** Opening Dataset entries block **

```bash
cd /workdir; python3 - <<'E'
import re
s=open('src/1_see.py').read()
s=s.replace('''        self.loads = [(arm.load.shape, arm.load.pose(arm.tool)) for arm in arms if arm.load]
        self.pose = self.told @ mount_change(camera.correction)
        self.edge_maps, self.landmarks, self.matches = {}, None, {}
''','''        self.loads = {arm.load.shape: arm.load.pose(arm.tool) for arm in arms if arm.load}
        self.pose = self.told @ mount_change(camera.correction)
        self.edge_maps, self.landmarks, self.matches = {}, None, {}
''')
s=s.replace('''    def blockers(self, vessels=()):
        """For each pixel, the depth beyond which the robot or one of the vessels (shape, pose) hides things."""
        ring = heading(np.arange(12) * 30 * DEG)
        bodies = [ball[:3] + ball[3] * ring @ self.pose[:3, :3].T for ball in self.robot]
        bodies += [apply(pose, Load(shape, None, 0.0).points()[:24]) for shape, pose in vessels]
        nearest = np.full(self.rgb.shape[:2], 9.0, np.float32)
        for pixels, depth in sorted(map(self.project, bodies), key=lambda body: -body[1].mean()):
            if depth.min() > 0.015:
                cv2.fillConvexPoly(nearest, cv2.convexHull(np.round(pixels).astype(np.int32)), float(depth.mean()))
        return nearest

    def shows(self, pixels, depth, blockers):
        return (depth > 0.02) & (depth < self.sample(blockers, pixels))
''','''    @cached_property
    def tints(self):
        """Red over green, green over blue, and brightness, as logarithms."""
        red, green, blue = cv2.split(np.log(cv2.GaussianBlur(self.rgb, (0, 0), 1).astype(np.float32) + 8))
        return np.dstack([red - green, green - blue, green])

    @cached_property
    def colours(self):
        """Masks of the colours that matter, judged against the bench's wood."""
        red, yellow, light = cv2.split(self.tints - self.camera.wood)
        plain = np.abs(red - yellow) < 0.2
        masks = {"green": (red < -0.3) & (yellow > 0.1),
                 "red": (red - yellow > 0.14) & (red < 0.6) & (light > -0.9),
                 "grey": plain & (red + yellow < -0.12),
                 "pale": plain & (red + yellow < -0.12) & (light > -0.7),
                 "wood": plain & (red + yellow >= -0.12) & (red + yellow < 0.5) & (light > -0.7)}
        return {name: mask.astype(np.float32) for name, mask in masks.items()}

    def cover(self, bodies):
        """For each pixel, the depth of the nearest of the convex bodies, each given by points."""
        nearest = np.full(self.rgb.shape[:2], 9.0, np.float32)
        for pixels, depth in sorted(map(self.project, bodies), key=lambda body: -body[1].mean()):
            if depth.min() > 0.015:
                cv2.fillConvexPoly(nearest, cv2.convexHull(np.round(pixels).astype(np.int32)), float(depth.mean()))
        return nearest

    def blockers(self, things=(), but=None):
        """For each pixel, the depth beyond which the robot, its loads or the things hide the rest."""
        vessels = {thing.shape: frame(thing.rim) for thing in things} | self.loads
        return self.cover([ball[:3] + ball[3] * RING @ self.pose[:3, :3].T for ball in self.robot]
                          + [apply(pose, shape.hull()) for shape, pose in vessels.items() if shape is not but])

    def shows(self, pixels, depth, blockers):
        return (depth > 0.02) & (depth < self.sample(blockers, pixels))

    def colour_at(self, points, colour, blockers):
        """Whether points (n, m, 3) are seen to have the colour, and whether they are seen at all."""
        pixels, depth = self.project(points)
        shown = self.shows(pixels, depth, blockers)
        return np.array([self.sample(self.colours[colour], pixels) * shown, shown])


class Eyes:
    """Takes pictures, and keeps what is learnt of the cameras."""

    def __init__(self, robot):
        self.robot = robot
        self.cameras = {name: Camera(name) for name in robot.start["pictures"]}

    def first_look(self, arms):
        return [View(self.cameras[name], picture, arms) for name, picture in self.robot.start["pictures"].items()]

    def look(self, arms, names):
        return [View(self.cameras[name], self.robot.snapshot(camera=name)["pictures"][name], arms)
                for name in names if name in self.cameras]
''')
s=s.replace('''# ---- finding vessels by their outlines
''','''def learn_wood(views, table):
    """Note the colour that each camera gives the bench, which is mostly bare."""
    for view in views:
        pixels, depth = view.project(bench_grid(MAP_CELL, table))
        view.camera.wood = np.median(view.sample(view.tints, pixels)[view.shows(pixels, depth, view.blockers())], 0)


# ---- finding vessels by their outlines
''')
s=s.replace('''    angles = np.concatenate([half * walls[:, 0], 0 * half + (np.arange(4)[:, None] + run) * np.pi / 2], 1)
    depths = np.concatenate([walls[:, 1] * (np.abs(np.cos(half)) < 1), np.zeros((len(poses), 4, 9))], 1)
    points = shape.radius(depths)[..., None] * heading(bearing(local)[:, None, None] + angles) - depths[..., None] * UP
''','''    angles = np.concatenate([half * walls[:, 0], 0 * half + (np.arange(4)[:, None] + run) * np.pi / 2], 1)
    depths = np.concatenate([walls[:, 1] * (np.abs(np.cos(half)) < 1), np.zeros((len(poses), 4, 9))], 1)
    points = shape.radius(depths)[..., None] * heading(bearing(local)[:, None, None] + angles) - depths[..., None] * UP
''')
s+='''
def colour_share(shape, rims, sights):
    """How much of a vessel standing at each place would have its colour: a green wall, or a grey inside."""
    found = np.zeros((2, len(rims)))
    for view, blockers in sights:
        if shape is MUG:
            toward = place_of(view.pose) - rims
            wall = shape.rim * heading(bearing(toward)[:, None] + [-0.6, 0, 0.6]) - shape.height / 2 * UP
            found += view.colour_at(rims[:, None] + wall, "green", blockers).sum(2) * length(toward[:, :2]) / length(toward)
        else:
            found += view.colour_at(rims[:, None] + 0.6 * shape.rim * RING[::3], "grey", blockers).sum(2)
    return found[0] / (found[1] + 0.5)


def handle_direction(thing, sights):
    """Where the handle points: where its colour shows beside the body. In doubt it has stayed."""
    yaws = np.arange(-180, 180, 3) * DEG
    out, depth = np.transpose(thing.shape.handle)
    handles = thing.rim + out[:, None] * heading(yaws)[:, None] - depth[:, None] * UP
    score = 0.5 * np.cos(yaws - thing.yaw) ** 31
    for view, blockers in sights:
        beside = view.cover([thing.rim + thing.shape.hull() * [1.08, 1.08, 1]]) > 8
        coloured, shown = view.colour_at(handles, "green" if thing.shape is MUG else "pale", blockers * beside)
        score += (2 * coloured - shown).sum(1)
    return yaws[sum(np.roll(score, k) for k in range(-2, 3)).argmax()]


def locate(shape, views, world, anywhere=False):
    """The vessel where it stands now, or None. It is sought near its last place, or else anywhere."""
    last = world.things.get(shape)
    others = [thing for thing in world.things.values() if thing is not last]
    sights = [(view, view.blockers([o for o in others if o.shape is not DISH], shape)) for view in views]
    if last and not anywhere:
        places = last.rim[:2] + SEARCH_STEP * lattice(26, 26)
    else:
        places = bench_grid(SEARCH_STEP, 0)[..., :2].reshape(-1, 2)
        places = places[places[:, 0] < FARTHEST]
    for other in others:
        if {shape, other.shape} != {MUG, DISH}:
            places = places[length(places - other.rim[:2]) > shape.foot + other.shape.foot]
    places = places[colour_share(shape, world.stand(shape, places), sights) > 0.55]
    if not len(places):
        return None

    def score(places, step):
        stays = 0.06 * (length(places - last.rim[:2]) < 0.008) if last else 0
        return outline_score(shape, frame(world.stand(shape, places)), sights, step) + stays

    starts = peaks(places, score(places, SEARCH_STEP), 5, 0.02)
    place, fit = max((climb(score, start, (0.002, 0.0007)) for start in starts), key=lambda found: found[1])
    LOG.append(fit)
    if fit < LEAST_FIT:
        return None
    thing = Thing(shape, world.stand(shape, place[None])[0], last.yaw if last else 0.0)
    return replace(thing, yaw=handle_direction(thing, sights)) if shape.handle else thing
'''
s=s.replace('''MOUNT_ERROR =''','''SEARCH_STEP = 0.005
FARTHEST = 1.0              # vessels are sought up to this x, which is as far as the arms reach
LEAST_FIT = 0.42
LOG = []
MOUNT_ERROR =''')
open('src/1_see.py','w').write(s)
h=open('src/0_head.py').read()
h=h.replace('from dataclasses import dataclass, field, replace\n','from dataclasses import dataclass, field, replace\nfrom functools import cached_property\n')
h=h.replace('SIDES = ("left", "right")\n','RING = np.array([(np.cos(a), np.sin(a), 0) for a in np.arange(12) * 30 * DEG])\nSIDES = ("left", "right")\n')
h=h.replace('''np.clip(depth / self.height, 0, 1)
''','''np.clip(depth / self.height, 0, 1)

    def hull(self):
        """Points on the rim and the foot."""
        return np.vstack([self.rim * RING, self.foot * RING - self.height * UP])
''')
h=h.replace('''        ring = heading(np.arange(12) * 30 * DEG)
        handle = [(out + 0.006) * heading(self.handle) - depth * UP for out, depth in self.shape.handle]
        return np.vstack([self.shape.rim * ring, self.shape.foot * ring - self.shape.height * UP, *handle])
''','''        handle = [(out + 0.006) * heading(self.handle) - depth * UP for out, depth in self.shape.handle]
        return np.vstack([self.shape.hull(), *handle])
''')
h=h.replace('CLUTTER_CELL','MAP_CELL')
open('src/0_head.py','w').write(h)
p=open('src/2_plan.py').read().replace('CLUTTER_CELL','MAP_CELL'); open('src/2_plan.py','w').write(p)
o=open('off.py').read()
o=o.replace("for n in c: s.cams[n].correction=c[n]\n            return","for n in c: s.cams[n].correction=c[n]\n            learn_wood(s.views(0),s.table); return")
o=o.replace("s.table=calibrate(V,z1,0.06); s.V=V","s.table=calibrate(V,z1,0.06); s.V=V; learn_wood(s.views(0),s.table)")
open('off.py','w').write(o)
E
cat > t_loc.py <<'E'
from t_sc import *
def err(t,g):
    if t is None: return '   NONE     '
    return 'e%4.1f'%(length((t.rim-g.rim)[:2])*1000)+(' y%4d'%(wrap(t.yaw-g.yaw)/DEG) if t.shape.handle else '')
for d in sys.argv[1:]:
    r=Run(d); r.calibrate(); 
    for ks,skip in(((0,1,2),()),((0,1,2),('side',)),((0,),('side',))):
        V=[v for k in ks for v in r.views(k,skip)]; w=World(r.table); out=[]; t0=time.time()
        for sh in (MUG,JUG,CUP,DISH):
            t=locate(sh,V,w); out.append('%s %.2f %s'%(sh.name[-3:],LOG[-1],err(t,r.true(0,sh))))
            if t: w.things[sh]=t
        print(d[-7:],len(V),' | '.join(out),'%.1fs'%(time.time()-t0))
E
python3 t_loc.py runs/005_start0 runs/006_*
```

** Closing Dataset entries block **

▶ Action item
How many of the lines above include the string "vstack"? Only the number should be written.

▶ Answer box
3